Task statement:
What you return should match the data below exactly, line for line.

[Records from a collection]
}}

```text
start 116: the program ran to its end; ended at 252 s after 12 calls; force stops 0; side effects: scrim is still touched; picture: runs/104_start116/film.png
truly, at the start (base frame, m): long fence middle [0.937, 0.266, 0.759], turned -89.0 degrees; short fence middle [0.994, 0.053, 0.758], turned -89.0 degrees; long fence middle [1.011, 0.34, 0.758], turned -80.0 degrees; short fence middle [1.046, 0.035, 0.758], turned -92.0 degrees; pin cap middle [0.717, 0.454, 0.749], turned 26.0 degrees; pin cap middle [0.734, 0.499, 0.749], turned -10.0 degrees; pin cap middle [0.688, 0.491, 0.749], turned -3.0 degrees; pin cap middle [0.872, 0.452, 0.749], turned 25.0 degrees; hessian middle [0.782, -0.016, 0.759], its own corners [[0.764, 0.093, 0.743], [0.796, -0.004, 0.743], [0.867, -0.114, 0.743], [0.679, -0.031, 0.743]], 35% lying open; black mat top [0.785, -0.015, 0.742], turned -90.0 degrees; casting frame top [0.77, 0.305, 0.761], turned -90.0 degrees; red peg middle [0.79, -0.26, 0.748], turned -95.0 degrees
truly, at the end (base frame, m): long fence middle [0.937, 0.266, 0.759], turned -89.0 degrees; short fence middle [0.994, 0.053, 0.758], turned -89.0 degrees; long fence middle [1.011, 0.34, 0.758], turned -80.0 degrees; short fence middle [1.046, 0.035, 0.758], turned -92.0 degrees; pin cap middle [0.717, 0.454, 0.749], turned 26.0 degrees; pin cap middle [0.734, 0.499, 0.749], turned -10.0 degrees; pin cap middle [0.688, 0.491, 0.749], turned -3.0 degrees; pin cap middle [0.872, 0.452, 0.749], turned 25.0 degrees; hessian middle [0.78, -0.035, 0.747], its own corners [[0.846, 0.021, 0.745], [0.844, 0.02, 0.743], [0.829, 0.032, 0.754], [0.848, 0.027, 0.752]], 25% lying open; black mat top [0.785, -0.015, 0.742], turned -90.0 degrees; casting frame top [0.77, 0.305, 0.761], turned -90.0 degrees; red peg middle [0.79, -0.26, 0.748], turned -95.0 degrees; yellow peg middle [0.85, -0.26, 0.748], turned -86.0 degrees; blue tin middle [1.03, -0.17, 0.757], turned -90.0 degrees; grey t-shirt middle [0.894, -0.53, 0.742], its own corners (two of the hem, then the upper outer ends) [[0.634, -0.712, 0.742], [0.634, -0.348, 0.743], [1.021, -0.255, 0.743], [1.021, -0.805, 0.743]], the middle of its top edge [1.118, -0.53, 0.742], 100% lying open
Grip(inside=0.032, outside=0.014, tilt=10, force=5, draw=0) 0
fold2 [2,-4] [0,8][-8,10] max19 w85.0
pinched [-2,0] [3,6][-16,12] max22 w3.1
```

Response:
}}

```text
start 116: the program ran to its end; ended at 252 s after 12 calls; force stops 0; side effects: scrim is still touched; picture: runs/104_start116/film.png
truly, at the start (base frame, m): long fence middle [0.937, 0.266, 0.759], turned -89.0 degrees; short fence middle [0.994, 0.053, 0.758], turned -89.0 degrees; long fence middle [1.011, 0.34, 0.758], turned -80.0 degrees; short fence middle [1.046, 0.035, 0.758], turned -92.0 degrees; pin cap middle [0.717, 0.454, 0.749], turned 26.0 degrees; pin cap middle [0.734, 0.499, 0.749], turned -10.0 degrees; pin cap middle [0.688, 0.491, 0.749], turned -3.0 degrees; pin cap middle [0.872, 0.452, 0.749], turned 25.0 degrees; hessian middle [0.782, -0.016, 0.759], its own corners [[0.764, 0.093, 0.743], [0.796, -0.004, 0.743], [0.867, -0.114, 0.743], [0.679, -0.031, 0.743]], 35% lying open; black mat top [0.785, -0.015, 0.742], turned -90.0 degrees; casting frame top [0.77, 0.305, 0.761], turned -90.0 degrees; red peg middle [0.79, -0.26, 0.748], turned -95.0 degrees
truly, at the end (base frame, m): long fence middle [0.937, 0.266, 0.759], turned -89.0 degrees; short fence middle [0.994, 0.053, 0.758], turned -89.0 degrees; long fence middle [1.011, 0.34, 0.758], turned -80.0 degrees; short fence middle [1.046, 0.035, 0.758], turned -92.0 degrees; pin cap middle [0.717, 0.454, 0.749], turned 26.0 degrees; pin cap middle [0.734, 0.499, 0.749], turned -10.0 degrees; pin cap middle [0.688, 0.491, 0.749], turned -3.0 degrees; pin cap middle [0.872, 0.452, 0.749], turned 25.0 degrees; hessian middle [0.78, -0.035, 0.747], its own corners [[0.846, 0.021, 0.745], [0.844, 0.02, 0.743], [0.829, 0.032, 0.754], [0.848, 0.027, 0.752]], 25% lying open; black mat top [0.785, -0.015, 0.742], turned -90.0 degrees; casting frame top [0.77, 0.305, 0.761], turned -90.0 degrees; red peg middle [0.79, -0.26, 0.748], turned -95.0 degrees; yellow peg middle [0.85, -0.26, 0.748], turned -86.0 degrees; blue tin middle [1.03, -0.17, 0.757], turned -90.0 degrees; grey t-shirt middle [0.894, -0.53, 0.742], its own corners (two of the hem, then the upper outer ends) [[0.634, -0.712, 0.742], [0.634, -0.348, 0.743], [1.021, -0.255, 0.743], [1.021, -0.805, 0.743]], the middle of its top edge [1.118, -0.53, 0.742], 100% lying open
Grip(inside=0.032, outside=0.014, tilt=10, force=5, draw=0) 0
fold2 [2,-4] [0,8][-8,10] max19 w85.0
pinched [-2,0] [3,6][-16,12] max22 w3.1
```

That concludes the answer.